断断续续的零星捐输持续了四日,第五日,情形便为之一变,三百到一千的大额捐输频频出现,前面几名便是谢、严、洪、林、杨几姓,不用看籍贯,漳州的缙绅富户也皆知是月港的出手了。
十日后,随着泉州、潮州、汀州、龙岩等周边府县的缙绅富户赶来,前四十名最低的数额都已是三百两以上,胡万里心里清楚,募捐到这时候已经接近尾声。
粗粗统计,捐输的数额已经超过三万两,胡万里不再犹豫,立刻按照赶出来的规划草图开始在城里城外买地拆迁,手头有银子,而且又是募捐所得,在拆迁征地之时,他自然是公平买卖,以免招惹非议。

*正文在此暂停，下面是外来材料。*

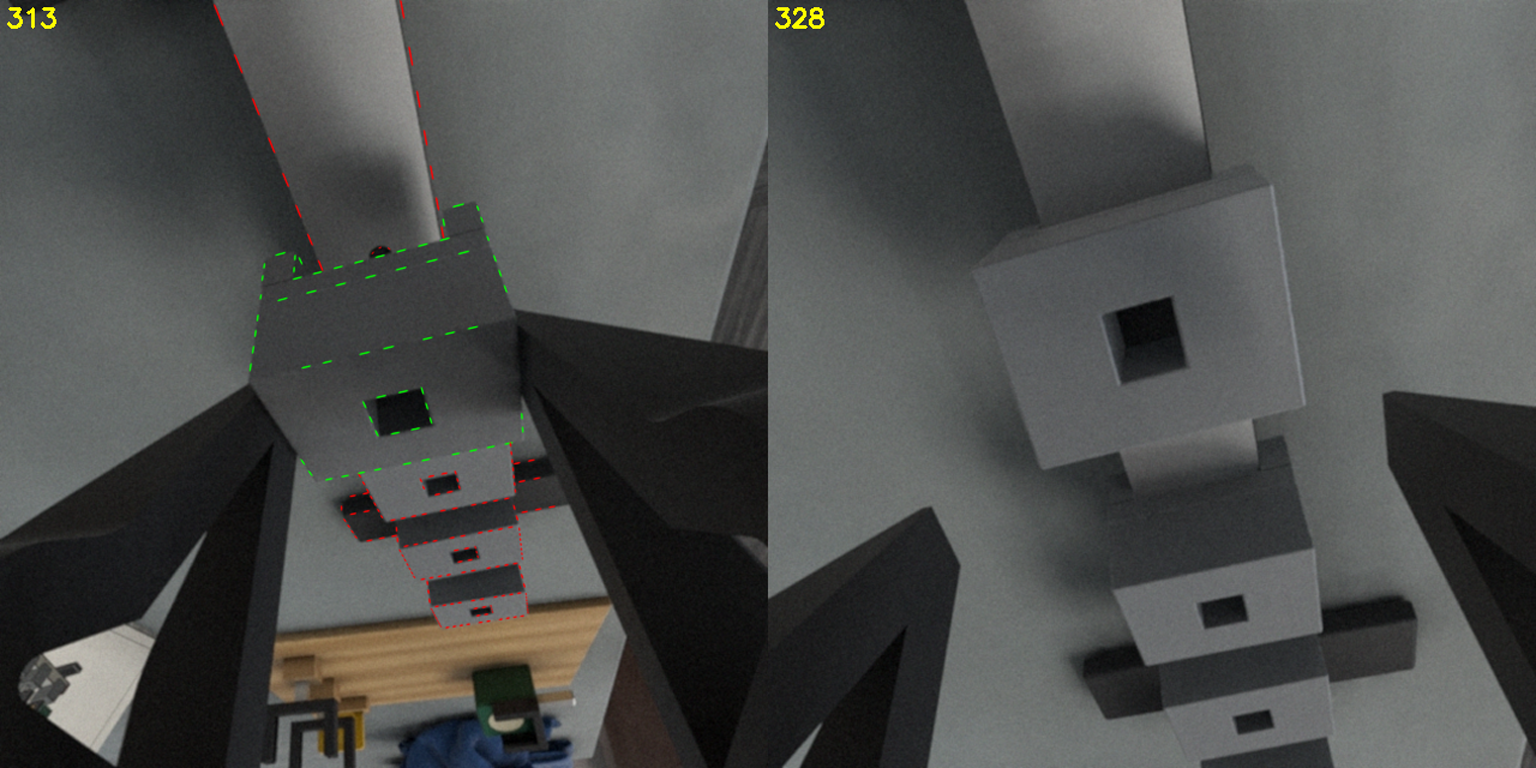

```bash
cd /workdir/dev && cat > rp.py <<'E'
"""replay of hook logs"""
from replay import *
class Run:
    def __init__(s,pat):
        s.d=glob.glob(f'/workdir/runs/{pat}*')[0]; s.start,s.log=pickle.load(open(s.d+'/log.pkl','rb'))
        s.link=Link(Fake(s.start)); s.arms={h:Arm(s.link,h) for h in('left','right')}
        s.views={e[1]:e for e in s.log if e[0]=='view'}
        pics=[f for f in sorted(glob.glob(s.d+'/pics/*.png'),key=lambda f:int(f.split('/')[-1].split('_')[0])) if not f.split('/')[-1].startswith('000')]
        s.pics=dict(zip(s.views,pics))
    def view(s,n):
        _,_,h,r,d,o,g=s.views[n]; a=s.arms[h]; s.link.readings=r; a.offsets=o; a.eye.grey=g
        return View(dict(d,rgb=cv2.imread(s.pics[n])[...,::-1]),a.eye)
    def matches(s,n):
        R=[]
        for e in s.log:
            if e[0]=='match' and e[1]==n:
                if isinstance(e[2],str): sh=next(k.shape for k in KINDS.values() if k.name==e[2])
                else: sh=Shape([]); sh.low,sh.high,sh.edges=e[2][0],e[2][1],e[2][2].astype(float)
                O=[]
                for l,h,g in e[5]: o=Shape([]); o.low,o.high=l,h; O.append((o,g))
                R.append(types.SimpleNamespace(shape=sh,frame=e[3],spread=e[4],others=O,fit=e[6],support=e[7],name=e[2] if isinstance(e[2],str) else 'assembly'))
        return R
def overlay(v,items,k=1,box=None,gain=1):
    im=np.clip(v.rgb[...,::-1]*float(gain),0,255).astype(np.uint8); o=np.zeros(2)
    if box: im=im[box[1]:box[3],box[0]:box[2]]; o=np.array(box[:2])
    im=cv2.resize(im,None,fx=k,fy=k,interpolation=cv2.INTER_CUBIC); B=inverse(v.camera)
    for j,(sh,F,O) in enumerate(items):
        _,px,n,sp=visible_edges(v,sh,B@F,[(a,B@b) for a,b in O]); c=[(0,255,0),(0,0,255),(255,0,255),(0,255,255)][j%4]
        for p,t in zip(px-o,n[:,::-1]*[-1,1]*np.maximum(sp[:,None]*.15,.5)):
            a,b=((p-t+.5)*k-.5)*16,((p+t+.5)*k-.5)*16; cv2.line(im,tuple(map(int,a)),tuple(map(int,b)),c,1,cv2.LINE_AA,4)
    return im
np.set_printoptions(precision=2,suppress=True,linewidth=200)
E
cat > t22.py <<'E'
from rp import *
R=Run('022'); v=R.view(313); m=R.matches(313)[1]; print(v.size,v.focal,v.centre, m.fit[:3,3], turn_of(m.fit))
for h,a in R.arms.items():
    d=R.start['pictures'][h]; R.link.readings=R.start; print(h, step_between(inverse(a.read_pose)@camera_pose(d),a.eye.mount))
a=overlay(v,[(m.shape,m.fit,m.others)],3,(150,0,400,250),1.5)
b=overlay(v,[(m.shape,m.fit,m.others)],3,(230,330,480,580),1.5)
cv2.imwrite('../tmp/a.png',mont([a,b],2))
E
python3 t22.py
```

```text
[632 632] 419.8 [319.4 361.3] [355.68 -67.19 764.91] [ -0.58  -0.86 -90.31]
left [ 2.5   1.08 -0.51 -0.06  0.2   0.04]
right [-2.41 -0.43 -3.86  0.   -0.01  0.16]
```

堪堪过了半个月时间,福州的大员以及周边的府县官员开始陆续捐输,而且数额尽皆是一千两以上,不过,胡万里却未将这些官员名单张贴出来,这事公开出来影响不好,还是该顾忌一些。
当然,对于这些捐款的官员,他自己另外建了一个账本,但凡捐款的这些官员,不是同坐一条船的,便是刻意向他示好,攀交情的,不仅要记好名单,还要仔细甄别,加以琢磨,这些人情以后都是要还的。
对于农学院的施工,胡万里基本是甩给了月港的人去负责,募捐的五万两银子,除了拆迁征地的花费之后,胡万里仅仅只给月港留了一万两,余下的三万余两,他也不敢收入腰包,尽数入了县衙银库。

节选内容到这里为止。